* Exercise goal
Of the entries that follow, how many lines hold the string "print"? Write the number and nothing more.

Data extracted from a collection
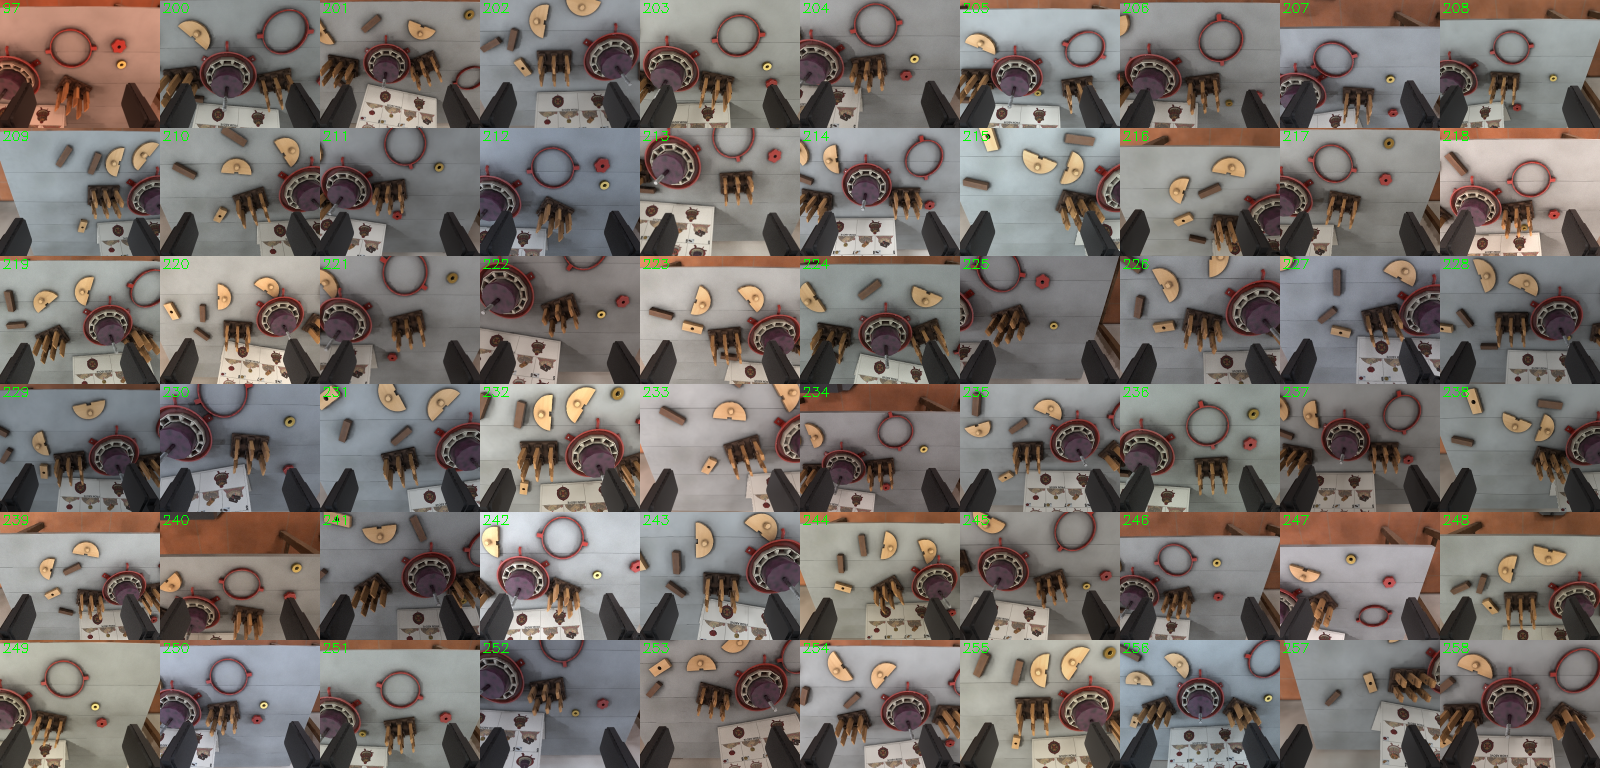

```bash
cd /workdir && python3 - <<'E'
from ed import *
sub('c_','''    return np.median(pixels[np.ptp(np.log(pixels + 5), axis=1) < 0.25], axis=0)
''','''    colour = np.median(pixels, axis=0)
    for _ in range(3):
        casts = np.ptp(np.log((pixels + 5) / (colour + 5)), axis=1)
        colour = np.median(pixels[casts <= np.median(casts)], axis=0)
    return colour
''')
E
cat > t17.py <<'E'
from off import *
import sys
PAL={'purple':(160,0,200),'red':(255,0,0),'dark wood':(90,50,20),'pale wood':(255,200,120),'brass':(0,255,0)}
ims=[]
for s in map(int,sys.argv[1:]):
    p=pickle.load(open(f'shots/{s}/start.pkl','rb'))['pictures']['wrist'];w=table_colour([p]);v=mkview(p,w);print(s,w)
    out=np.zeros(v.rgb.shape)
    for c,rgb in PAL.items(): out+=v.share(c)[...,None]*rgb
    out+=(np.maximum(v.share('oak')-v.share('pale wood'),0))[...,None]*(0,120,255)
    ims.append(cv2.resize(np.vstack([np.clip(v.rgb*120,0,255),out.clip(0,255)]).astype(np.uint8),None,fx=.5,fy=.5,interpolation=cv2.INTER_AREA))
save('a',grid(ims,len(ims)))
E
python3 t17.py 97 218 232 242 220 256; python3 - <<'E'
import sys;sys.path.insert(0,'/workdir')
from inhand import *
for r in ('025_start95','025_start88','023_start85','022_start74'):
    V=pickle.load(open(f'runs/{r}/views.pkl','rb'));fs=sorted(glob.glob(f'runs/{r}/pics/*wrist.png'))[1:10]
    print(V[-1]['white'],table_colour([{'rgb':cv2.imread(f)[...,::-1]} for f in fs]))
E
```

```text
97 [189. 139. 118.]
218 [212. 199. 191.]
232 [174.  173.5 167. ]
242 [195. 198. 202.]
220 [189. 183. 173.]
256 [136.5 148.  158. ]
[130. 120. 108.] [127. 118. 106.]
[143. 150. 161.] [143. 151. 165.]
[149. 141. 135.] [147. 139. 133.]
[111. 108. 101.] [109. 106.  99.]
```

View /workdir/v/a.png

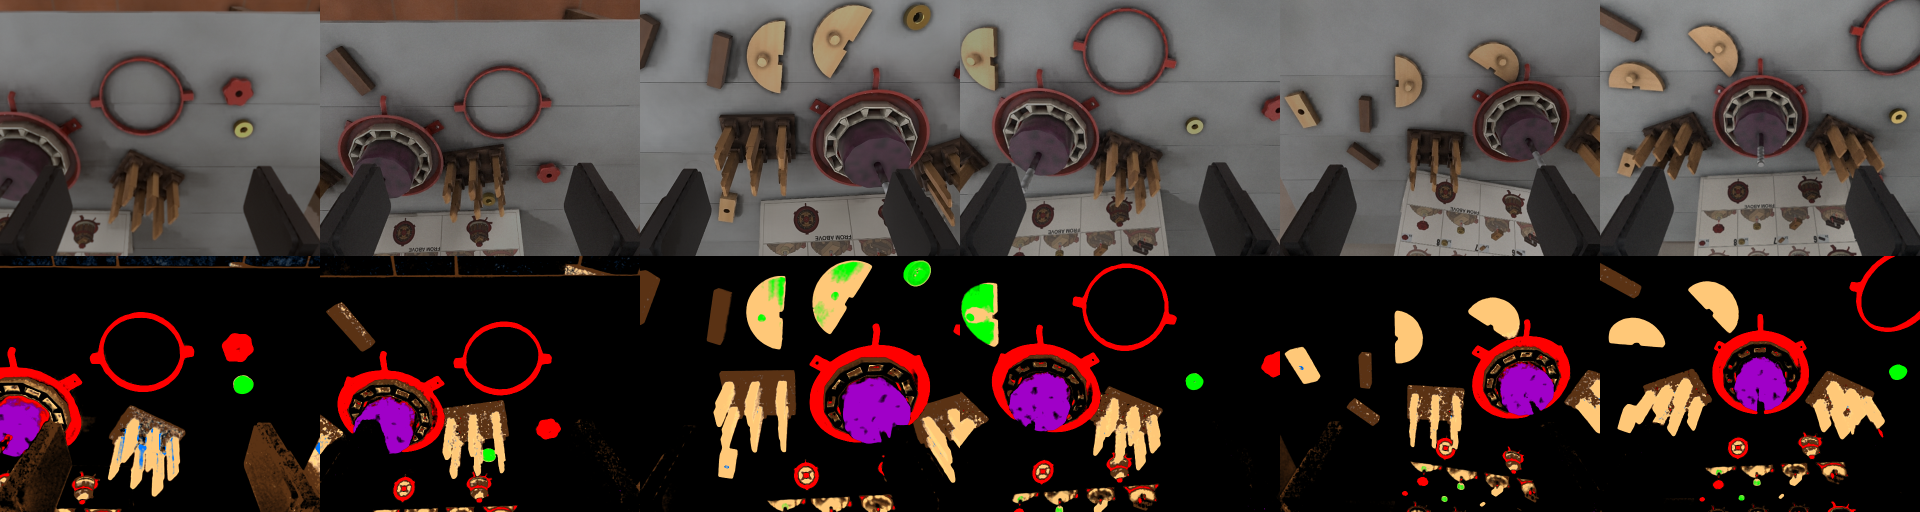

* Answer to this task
2